Setelah Padri ditaklukkan, pusat kepemimpinan Padri berpindah-pindah untuk mengatur strategi perang melawan Belanda. Perlawanan Padri menyebabkan Pasukan Belanda di Rao sampai Mangopoh berhasil dikalahkan. Perang Padri didukung oleh kekuatan pasukan militer yang cukup banyak dan kuat. Kekalahan Imam Bonjol adalah akibat dari umur yang sudah tua, tidak memiliki pengganti dan penghianatan yang dilakukan Kaum Adat terhadap Kaum Padri serta Padri tidak mampu memilah orang yang bersalah dengan yang tidak disebabkan karena budaya kesukuan yang tinggi.

2.    Perang Diponogoro
Perang Diponegoro adalah sebuah perang besar yang pernah terjadi di Pulau Jawa. Pihak-pihak yang berseteru dalam perang ini adalah Pangeran Diponegoro beserta pasukannya dan pasukan kolonial Belanda. Perang tersebut terjadi pada tahun 1825 hingga 1830. Dalam bahasa asing, perang ini dikenal dengan sebutan “The Java War” atau “De Java Oorlog”. Awal mula terjadinya perang diponegoro (1825-1830) pemicunya adalah adanya penancapan tonggak-tonggak pembuatan jalan rel kereta api yang melewato area pekuburan leluhur Pangeran Diponegoro. Namun hal tersebut bukan masalah utama yang sebenarnya yang sesungguhnya ini adalah akumulasi dari semua permasalahan yang ada, seperti pajak yang tinggi, campur tangan belanda dalam istana Yogyakarta, hingga permasalahan ketidak puasan di kalangan istana itu sendiri. Pada masa peperangan yang dilakukan oleh Pangeran Diponegoro saat itu sebenarnya sudah mulai menunjukkan metode perang yang taktis jika dipersamakan dengan metode perang modern saat ini. lebih lanjut Zuhdi (2014) mempersamakan metode perang zaman dahulu yang digunakan Pangeran Diponegoro seperti perang terbuka (open war fare) dan perang gerilya (geurilla war), yang juga dilengkapi dengan taktik urat syaraf (psy-war).
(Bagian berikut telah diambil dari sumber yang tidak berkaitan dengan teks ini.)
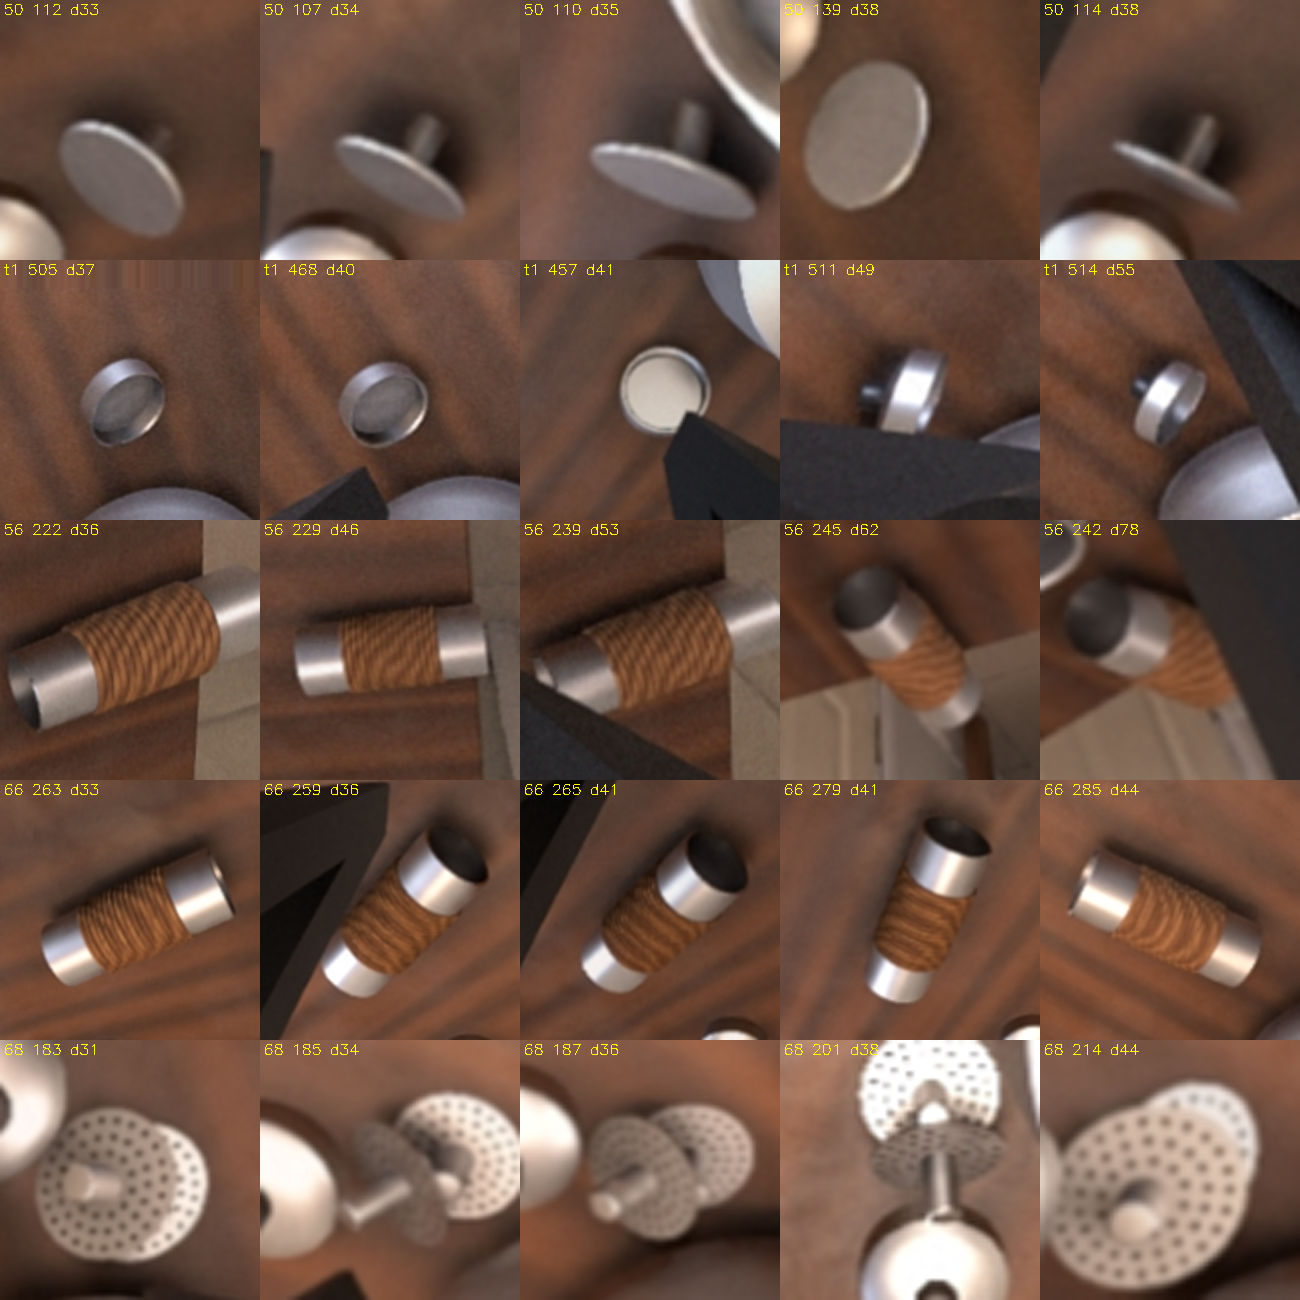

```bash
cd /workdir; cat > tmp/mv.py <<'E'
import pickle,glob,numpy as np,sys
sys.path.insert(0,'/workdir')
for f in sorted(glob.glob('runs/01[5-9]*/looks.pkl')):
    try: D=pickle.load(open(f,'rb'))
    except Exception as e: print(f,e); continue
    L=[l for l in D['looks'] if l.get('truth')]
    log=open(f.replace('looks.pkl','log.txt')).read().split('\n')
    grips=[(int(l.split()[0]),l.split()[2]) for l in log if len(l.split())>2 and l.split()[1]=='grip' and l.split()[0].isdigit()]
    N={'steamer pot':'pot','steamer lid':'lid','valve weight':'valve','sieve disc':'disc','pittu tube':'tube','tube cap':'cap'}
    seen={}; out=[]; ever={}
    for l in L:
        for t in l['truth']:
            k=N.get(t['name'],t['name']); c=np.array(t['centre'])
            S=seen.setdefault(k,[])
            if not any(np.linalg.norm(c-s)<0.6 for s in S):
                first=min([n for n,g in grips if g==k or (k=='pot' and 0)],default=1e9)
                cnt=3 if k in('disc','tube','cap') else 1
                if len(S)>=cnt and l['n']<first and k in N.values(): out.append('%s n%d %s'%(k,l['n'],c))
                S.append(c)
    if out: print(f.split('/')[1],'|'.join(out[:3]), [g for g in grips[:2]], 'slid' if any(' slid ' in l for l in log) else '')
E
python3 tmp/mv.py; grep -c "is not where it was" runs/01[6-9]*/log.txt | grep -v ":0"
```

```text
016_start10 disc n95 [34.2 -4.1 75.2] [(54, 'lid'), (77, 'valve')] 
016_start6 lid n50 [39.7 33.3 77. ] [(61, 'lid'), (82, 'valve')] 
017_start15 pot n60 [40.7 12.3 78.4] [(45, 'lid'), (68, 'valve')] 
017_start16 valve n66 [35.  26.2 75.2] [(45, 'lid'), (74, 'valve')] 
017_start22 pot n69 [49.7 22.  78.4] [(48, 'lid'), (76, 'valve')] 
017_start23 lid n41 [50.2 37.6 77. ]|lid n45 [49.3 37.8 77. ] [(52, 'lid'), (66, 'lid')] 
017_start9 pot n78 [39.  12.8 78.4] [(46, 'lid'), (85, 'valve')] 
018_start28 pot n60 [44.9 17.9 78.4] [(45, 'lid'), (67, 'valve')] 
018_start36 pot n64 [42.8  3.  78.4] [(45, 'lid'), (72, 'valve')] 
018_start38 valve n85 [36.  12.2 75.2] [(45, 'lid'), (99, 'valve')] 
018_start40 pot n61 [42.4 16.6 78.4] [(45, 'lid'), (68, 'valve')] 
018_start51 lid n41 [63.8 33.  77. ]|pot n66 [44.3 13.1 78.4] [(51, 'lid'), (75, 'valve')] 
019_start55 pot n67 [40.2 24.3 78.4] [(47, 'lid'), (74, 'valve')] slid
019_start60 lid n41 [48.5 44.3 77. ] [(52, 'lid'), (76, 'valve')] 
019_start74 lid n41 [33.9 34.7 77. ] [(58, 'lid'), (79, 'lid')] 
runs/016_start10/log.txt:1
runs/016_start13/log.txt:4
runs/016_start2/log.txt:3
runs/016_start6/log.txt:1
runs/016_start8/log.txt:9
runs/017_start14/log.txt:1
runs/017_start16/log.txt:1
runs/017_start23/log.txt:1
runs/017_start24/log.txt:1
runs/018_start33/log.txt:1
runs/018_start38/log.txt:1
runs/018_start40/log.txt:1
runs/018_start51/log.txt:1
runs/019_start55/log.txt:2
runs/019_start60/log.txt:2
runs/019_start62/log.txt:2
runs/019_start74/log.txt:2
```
Pada tahun 1825-1826 adalah fase awal dimulainya pengejaran Pangeran Diponegoro dengan hasil keputusan pribumi mendukung Pangeran Diponegoro dan pasukan kolonial belanda. Pangeran Diponegoro mendapatkan dukungan dari rakyat Tegalrejo, dan dibantu Kyai Mojo, Pangeran Mangkubumi, Sentot Alibasyah Prawirodirjo, dan Pangeran Dipokusumo. Aksi atau opsi dari pasukan pribumi pendukung Pangeran Diponegoro adalah perang gerilya, gencatan senjata, dan spionase (maksud dari spionase di sini adalah memata-matai dan mencari kekuatan & kelemahan lawan). Sedangkan aksi atau opsi dari pasukan kolonial Belanda adalah mengejar Pangeran Diponegoro, gencatan senjata, menyelundupkan mata-mata, psy-war (maksud dari psy-war di sini adalah insinuasi dan tekanan-tekanan serta provokasi oleh pihak Belanda terhadap mereka yang terlibat secara langsung dalam pertempuran), dan menjadikan Sultan Hamengku Buwono (HB) II sebagai pemimpin Yogyakarta. Mata-mata yang diselundupkan oleh pihak kolonial Belanda adalah Kyai Sentono. Menurut Ricklefs (2008), langkah pengangkatan ini diambil dengan tujuan sebagai berikut: “…untuk mendorong rakyat Jawa supaya tidak lagi mendukung pemberontakan”. Selain itu, bisa jadi alasan pasukan kolonial Belanda mengangkat kembali Sultan HB II sebagai pemimpin Yogyakarta adalah karena mereka masih melihat Sultan HB II sebagai orang yang kharismatik di mata rakyat. Alasan lain dari pengangkatan tersebut adalah bisa jadi agar pihak kolonial Belanda mendapatkan simpati dari pihak istana Yogyakarta (Sultan HB II diturunkan dari tahtanya oleh pihak Inggris dan diasingkan ke Ambon. Belanda bisa jadi melihat adanya kesempatan untuk mendapatkan simpati dari pihak istana Yogyakarta jika berhasil menjadikan kembali Sultan HB II sebagai pemimpin Yogyakarta). Pada tahun 1826 pihak Belanda berhasil memulangkan kembali Sultan HB II dan menaikkan kembali tahta Sultan HB II.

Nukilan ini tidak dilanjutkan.